I'm new to the forum and looking for some advice on how to handle a relationship with an aspie friend who is a very important person in my life. He's first and foremost my mentor, a colleague also along the lines of a work husband; we have a deep and natural connection on work related matters. We're on the same wavelength and trust each other. We bounce off each other well to produce some amazing work, him being the brains and me doing the ground work, and then we're both full of beans to make things happen. Well, I'm leaving work to go back to uni for some further study. We recently spent a couple of days together on a work trip and when we were saying goodbye he gave me a hug, the thumbs up gesture accompanied by a conflicting regret grimace and told me to take care.

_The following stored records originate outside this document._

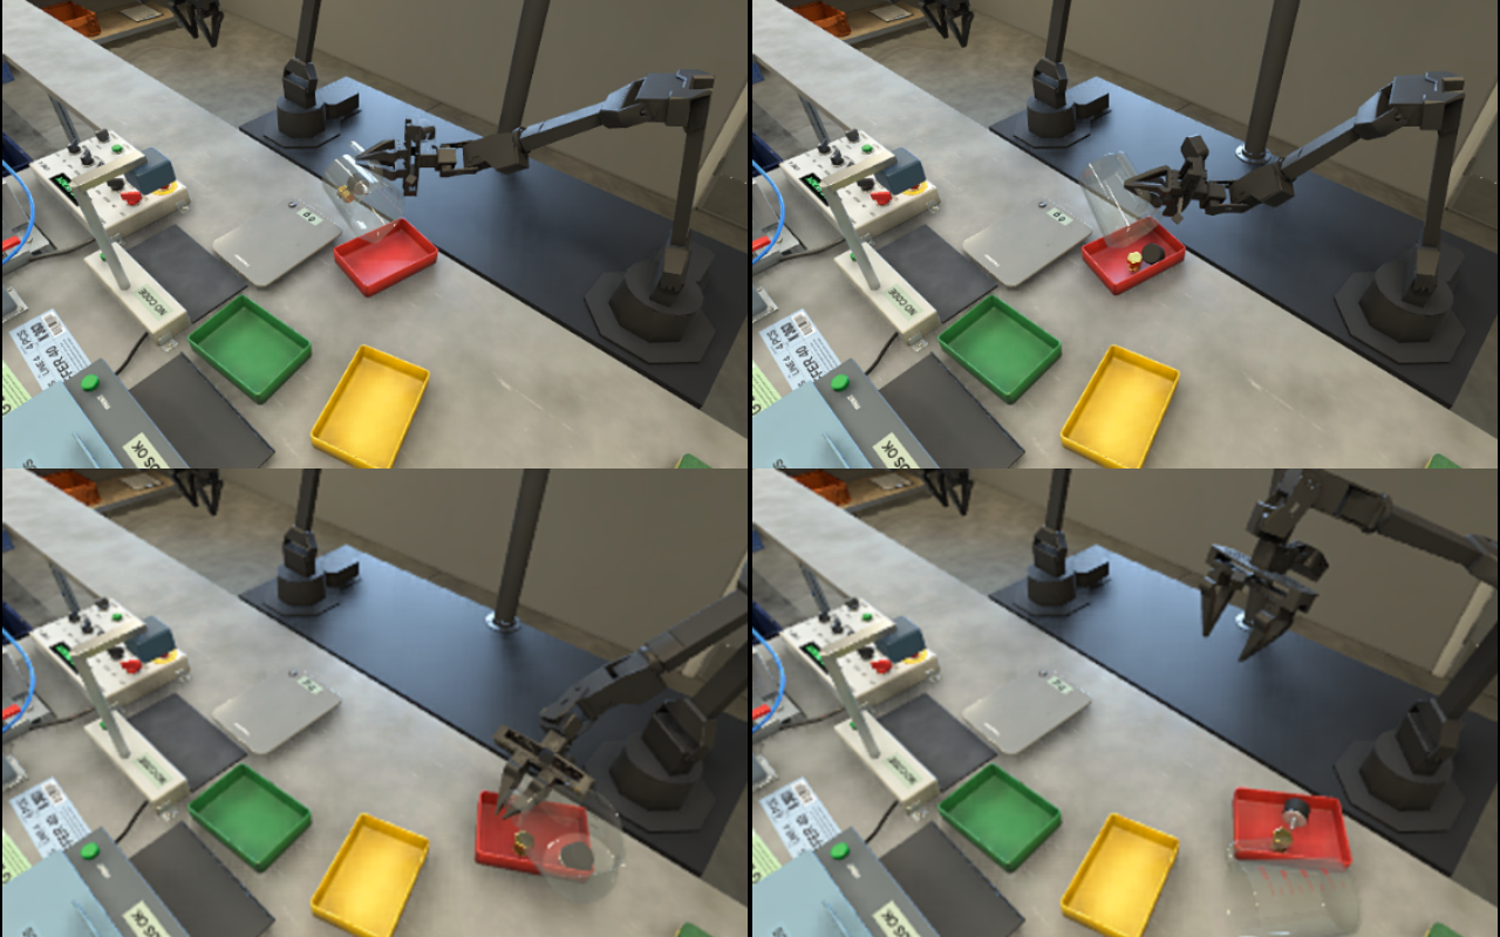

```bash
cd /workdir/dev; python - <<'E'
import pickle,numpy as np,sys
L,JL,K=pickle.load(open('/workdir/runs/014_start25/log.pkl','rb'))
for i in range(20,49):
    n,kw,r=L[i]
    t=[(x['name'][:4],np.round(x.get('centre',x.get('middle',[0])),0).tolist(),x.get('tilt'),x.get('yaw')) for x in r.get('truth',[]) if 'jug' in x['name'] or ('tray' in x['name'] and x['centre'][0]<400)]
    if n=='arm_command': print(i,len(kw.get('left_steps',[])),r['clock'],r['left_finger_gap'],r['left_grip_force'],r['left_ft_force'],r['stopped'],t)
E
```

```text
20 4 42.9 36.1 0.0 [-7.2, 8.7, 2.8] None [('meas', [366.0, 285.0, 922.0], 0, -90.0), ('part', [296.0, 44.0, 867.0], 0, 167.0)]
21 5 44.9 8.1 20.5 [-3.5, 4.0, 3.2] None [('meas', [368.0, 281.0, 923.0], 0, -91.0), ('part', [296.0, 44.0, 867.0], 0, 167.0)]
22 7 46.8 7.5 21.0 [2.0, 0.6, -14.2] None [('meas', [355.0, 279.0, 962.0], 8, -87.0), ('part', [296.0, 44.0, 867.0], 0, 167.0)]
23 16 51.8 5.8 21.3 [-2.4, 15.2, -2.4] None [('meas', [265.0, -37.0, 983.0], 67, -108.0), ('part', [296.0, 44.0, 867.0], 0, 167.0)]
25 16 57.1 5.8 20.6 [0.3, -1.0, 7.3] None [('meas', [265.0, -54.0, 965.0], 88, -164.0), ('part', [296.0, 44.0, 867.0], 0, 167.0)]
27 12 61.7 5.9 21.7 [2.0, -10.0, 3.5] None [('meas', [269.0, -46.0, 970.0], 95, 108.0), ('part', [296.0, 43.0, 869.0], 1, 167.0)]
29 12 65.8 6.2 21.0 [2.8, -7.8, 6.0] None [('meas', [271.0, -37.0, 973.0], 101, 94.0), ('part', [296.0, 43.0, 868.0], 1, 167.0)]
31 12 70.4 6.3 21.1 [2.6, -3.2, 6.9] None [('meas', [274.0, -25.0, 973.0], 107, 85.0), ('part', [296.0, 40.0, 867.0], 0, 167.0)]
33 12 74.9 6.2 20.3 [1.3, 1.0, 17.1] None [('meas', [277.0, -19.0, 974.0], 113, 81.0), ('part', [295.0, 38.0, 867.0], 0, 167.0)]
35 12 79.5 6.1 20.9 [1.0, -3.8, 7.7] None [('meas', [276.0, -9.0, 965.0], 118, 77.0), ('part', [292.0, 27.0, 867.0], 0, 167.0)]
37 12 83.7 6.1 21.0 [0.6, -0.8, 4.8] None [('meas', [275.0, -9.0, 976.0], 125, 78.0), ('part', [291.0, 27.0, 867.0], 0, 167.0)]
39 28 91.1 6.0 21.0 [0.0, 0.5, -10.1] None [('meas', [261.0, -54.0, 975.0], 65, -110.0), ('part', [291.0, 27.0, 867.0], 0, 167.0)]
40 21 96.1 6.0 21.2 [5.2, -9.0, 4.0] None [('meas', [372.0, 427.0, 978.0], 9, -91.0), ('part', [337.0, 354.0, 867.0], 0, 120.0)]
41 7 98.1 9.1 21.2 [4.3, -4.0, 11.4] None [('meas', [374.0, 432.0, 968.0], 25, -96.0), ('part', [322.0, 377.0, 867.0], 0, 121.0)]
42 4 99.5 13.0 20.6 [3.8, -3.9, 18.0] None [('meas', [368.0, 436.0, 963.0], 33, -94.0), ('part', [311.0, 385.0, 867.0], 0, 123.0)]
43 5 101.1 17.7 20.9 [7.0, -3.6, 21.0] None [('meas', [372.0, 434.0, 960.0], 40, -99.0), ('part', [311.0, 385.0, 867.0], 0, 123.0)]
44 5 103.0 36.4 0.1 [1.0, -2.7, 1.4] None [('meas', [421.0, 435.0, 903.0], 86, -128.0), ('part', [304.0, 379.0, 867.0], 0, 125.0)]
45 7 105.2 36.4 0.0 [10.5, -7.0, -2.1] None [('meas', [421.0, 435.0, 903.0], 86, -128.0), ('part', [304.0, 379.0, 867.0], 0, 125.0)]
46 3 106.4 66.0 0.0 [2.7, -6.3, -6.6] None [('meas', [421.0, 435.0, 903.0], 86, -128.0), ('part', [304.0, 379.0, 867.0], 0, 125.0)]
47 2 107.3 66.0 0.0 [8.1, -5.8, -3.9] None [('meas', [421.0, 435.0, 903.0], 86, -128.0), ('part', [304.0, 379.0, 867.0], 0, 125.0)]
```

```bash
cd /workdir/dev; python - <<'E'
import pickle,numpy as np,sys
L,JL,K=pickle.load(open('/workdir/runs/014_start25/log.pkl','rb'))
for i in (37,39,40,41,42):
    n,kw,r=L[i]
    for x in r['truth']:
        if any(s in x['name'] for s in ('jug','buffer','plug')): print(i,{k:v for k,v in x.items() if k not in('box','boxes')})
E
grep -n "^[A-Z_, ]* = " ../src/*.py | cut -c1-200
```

We work together sporadicly on specific projects so we might not see each other in work again before I leave. But there was something profoundly sad about that goodbye. It's taken me a while to digest it and i think I feel sadness because it felt like he was saying goodbye forever. I had envisaged that he would remain a mentor and that we might even work together again in the future. My concern is that if he has said his goodbyes that he has closed the door on me altogether. I'd find that devastating. We've worked hard - before i realised he was AS - to keep the relationship going. It feels like we've invested too much to say goodbye so easily. I feel a huge sense of loss because he's something of a soul mate, albeit in the work context.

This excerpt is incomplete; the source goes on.